Siri Lovisa Rathsman (July 28, 1895 – July 30, 1974) was a Swedish surrealist artist, printmaker, painter, ceramicist, and journalist who spent much of her life in Paris. She was born in Sundsvall, Sweden and died in the Brännkyrka parish of Stockholm.

== Early life and education ==
Siri Rathsman was the daughter of Richard Christoffer Rathsman and Kristina (Kerstin) Lovisa Jacobson.

She received a formal painting from 1913 to 1915 education at the Wilhelmson painting school under the tutelage of Carl Wilhelmson where she befriended artists such as Kurt Jungstedt. She continued her studies at the Valand Academy of the Arts, which was then known as University of Gothenburg's drawing and painting school. There, she was taught by Birger Simonsson. She was trained in figurative and objective art. Her oeuvre, however, evolved to feature non-figurative art. During her twenties she moved to Paris, where she spent much of her life. At the Académie Moderne in Paris, she studied for Othon Friesz and Raoul Duffy. In 1921, she studied with Diego Rivera.

== Career ==
Rathsman was active in Paris from 1916 or 1919-1966 and worked as both an artist and journalist.

=== Artist ===
Rathsman was involved in the workshops at Atélier 17, a studio run by Stanley William Hayter. There, she worked in the graphic studio alongside other artists such as Nina Negri and Dalla Husband. Alongside Negri and Husband, she used the principles of surrealist automatism. In 1936, she signed the Dimensionist Manifesto, which was published by Charles Sirato. This manifesto encouraged artists to engage with mathematical and scientific discoveries, including Albert Einstein's Theory of General Relativity.

=== Journalist ===
Rathsman also worked as a journalist. She spent some time writing for the Swedish newspaper Sundsvallposten. Then, from 1921 to 1966, she worked as a correspondent for the Swedish magazine Göteborgs Handels- och Sjöfartstidning; sometimes she published under the pseudonym Comtesse Belloni. The editor-in-chief in 1940 was Torgny Segerstedt. The Nazis removed Rathsman from Paris due to her being one of Segerstedt's employees. She relocated to Vichy, France, where she continued reporting. In 1943, she wrote Vichy lost the game; Descriptions from the defeated France,, an account of life in Vichy during World War II. The first chapter of the book is entitled Life in the Residential City During the First Year and contains her observations of 1940, including the influx of refugees from Belgium, the Netherlands and from Nazi occupied France. She was expelled from France and returned to Sweden, where she published her account of Vichy.

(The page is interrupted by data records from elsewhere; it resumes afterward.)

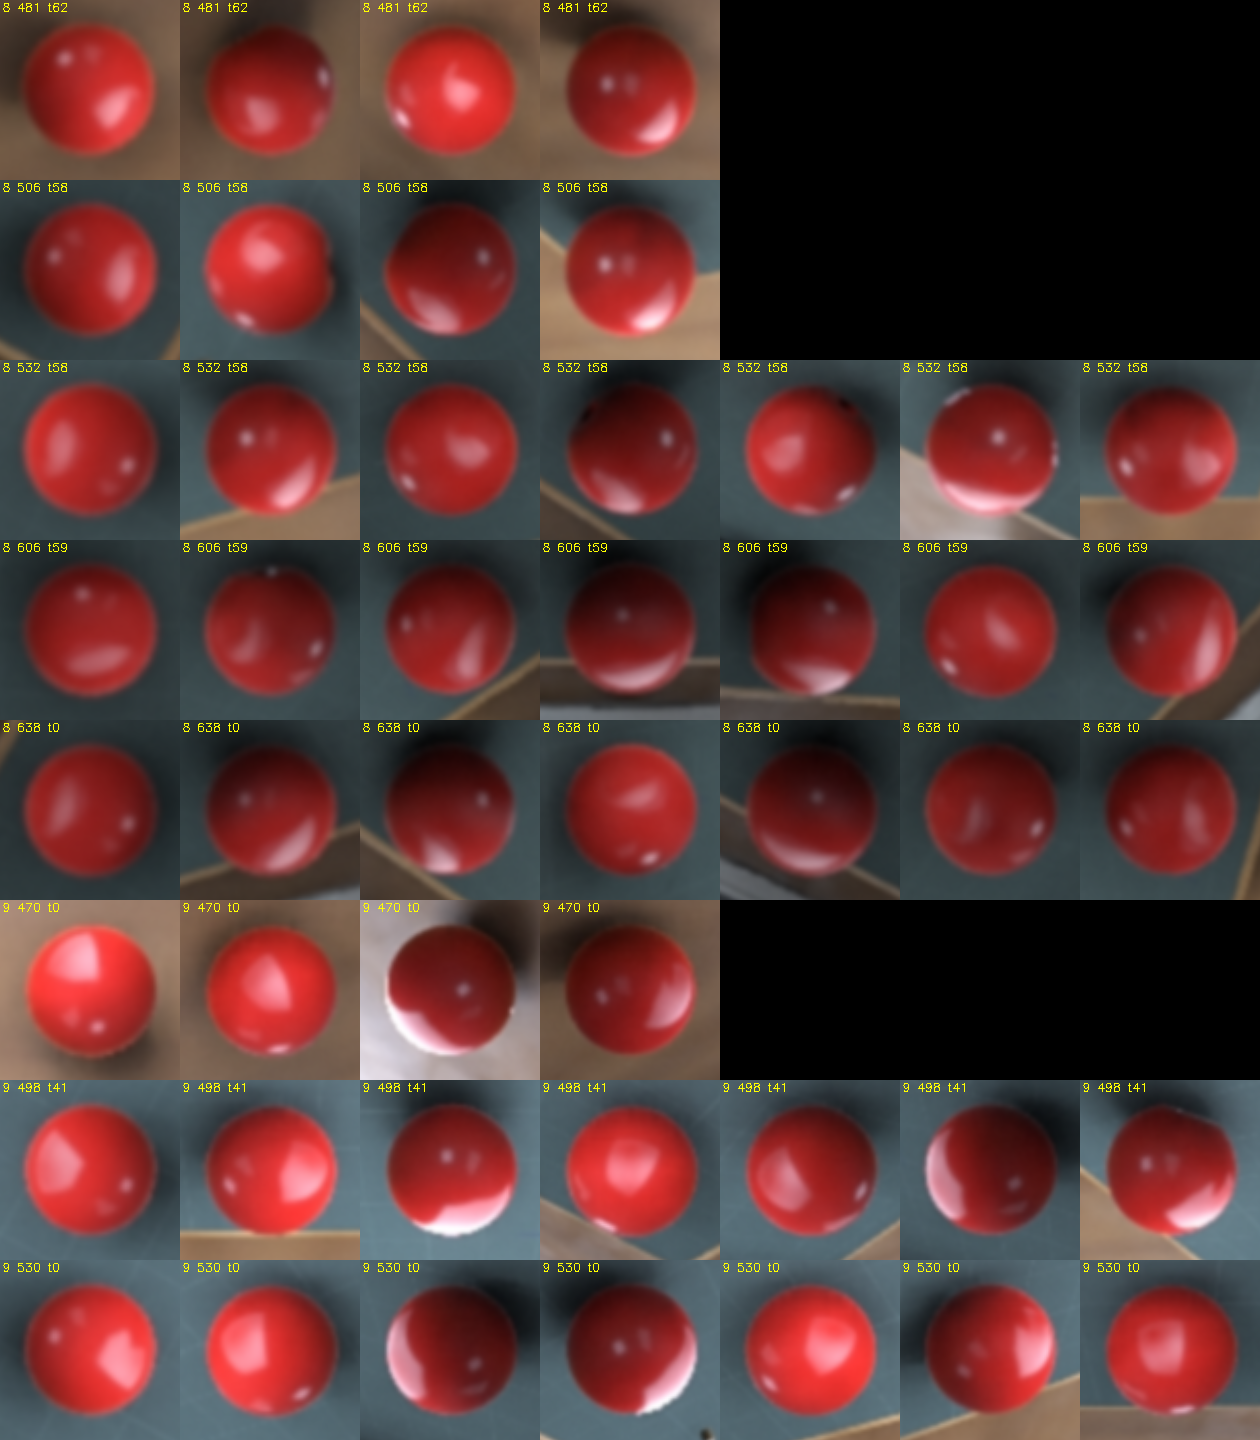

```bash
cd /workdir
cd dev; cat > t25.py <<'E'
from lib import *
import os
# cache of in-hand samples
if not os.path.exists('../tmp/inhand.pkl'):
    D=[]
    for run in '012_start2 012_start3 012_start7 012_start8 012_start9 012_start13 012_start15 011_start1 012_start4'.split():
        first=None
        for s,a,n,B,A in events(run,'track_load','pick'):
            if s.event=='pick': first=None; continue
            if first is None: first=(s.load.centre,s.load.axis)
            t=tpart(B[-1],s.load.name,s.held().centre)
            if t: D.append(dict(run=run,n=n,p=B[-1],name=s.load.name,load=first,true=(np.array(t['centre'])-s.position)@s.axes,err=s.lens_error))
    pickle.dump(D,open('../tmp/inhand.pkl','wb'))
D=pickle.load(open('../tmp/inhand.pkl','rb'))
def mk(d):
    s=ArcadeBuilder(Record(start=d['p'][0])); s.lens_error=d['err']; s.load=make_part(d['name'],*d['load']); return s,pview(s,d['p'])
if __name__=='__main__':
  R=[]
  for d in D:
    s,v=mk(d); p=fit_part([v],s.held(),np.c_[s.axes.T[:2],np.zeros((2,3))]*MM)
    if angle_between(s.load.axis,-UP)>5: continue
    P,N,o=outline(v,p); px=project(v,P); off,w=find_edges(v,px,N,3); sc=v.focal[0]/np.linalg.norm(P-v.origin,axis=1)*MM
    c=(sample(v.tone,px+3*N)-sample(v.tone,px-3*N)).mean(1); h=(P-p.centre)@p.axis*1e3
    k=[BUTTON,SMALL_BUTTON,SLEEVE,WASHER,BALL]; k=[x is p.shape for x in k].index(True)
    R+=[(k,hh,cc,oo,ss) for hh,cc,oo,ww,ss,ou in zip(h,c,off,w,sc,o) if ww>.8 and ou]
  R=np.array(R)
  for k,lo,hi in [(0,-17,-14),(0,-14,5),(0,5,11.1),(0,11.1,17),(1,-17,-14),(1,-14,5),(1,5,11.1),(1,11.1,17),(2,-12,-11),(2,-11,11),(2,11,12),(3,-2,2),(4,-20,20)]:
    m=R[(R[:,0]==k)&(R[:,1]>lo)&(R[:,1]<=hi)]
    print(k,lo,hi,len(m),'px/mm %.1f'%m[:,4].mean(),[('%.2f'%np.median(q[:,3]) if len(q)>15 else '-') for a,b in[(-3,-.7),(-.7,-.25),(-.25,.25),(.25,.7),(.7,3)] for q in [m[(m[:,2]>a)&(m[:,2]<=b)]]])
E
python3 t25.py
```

She returned to France around the end of the war.

== Exhibitions ==
Rathsman participated in group exhibitions throughout her career in many European cities, including but not limited to Stockholm, Zurich, Paris, London, and Oslo. In Paris, she exhibited alongside artists including Max Ernst and Yves Tanguy.

In 1937, she was one of the artists on display at the Nordic Surrealist Exhibition at Lund University's Scania Art Museum. In 1951, the Swedish-French art gallery held a retrospective exhibition of her work. She is said to have exhibited there more than once. In 1952, she was exhibited in Gothenburg at the Lorensberg art gallery.

== Personal life ==
Rathsman never married. She may have been in a relationship with Georges Bidault in the 1930s. She is remembered for wearing her hair short. Her pseudonym, Comtesse Belloni, comes from the location of her studio on rue Belloni.